I was freshly divorced, and she had sworn off dating after a string of bad boyfriends, so neither of us wanted a relationship but we quickly abandoned that as we both realized a vibrant and beautiful connection was blooming. She said “I met my equal” and I realized I’ve never actually been in love before - never experienced true love - until her.
We had a great year or so - even with 6 hours long distance, while she finished a degree in Louisiana and I was teaching in Texas. Lots of great conversations, trips, sex. We had values alignment (no kids, live simply, politics, desire to travel), adventure, shared backstory, so much compatibility and passion. Even though I’m a companion person in general, finding her made me realize that it can’t be just any companion - it has to be “the one” and she is the one. She feels the same way, though she is a more naturally independent person.
I began to notice a difference in early 2023 (about 1.5 years in). She came back from a long solo trip, and she seemed more annoyed by me, less interested in our relationship, no desire for intimacy without a lot of convincing. She’s colder, more distant - but I give her space and time, and I don't bring it up until summer. By then, I've spiraled in my brain to believe she doesn’t want to be with me. I confront her with this, and she says me that's not the case - says she got overwhelmed with school/work full time and burned out. She remains cold, irritable, and non-attentive to me or our partnership. She said she has no time/space for herself and feels she's lost her connection to herself (because of school/work, not b/c of me). This checks out, as she's a super independent girly - but our relationship had become the collateral of this as well. I give it more time, giver her space/patient/support as she continues thru her degree and work and long distance. The spark and passion were gone, it didn't seem like she wanted me at all, didn't seem like our relationship was important, and I feel so lonely. All the while I'm being supportive of her (sending food to her place when I know she has a late study/work night and forgets to eat, doing her chores when I'd visit her, etc.). Yet I feel little/nothing back from her.
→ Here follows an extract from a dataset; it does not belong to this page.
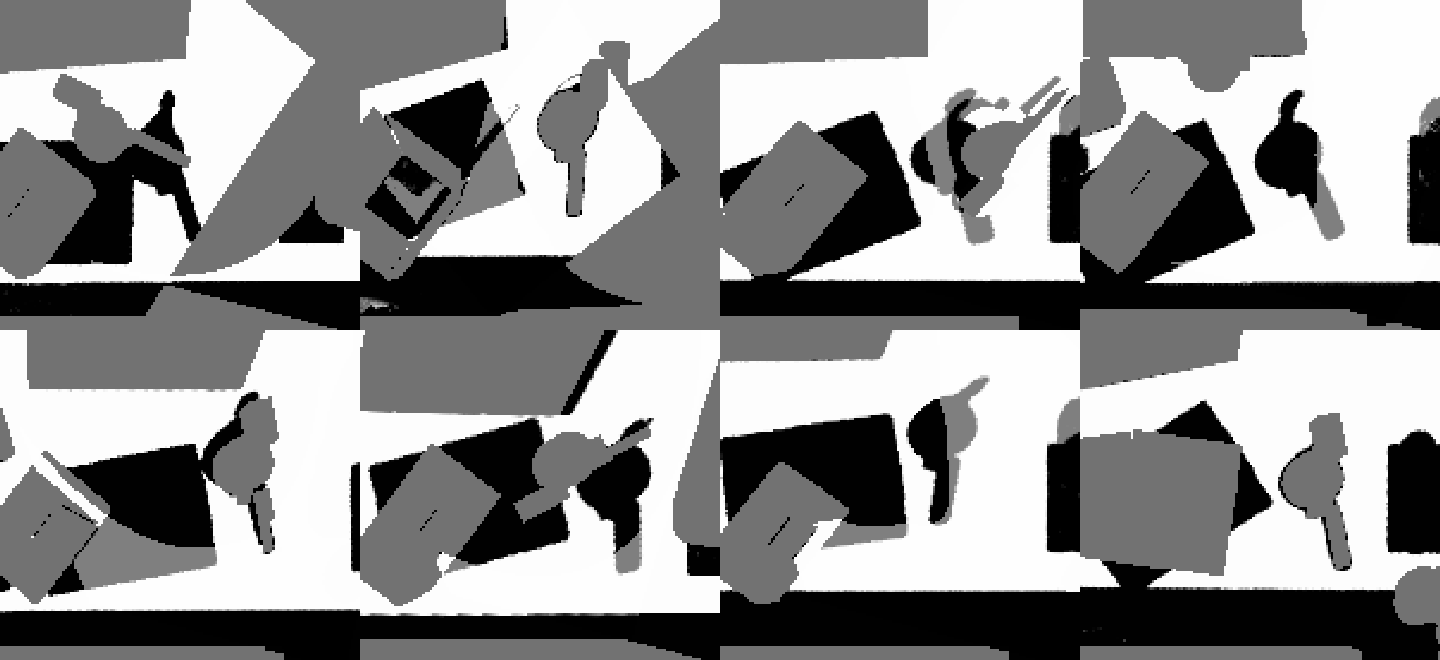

I break down in early fall and essentially almost end it. Told her in no uncertain terms that I cannot feel this lonely, unloved, neglected, and without intimacy and vulnerability from her. Basically she had become a shell of herself. She noticed it too. And when I broke down, she told me she would understand if I chose myself and left her - understood that she'd not been a good partner. She asks for more time/patience. As I said, she's lost connection to self, burnout, "Survival mode," etc.
Early 2024 she moves into my place in TX, so she can do the unpaid internship part of her degree. I cover rent (happily) and she works PT to cover the split of other expenses. We both assume this is when it will get better - we're not long distance, we can build routines, etc. But it's still awful. She drifts farther, turns into herself more, and neglects me more.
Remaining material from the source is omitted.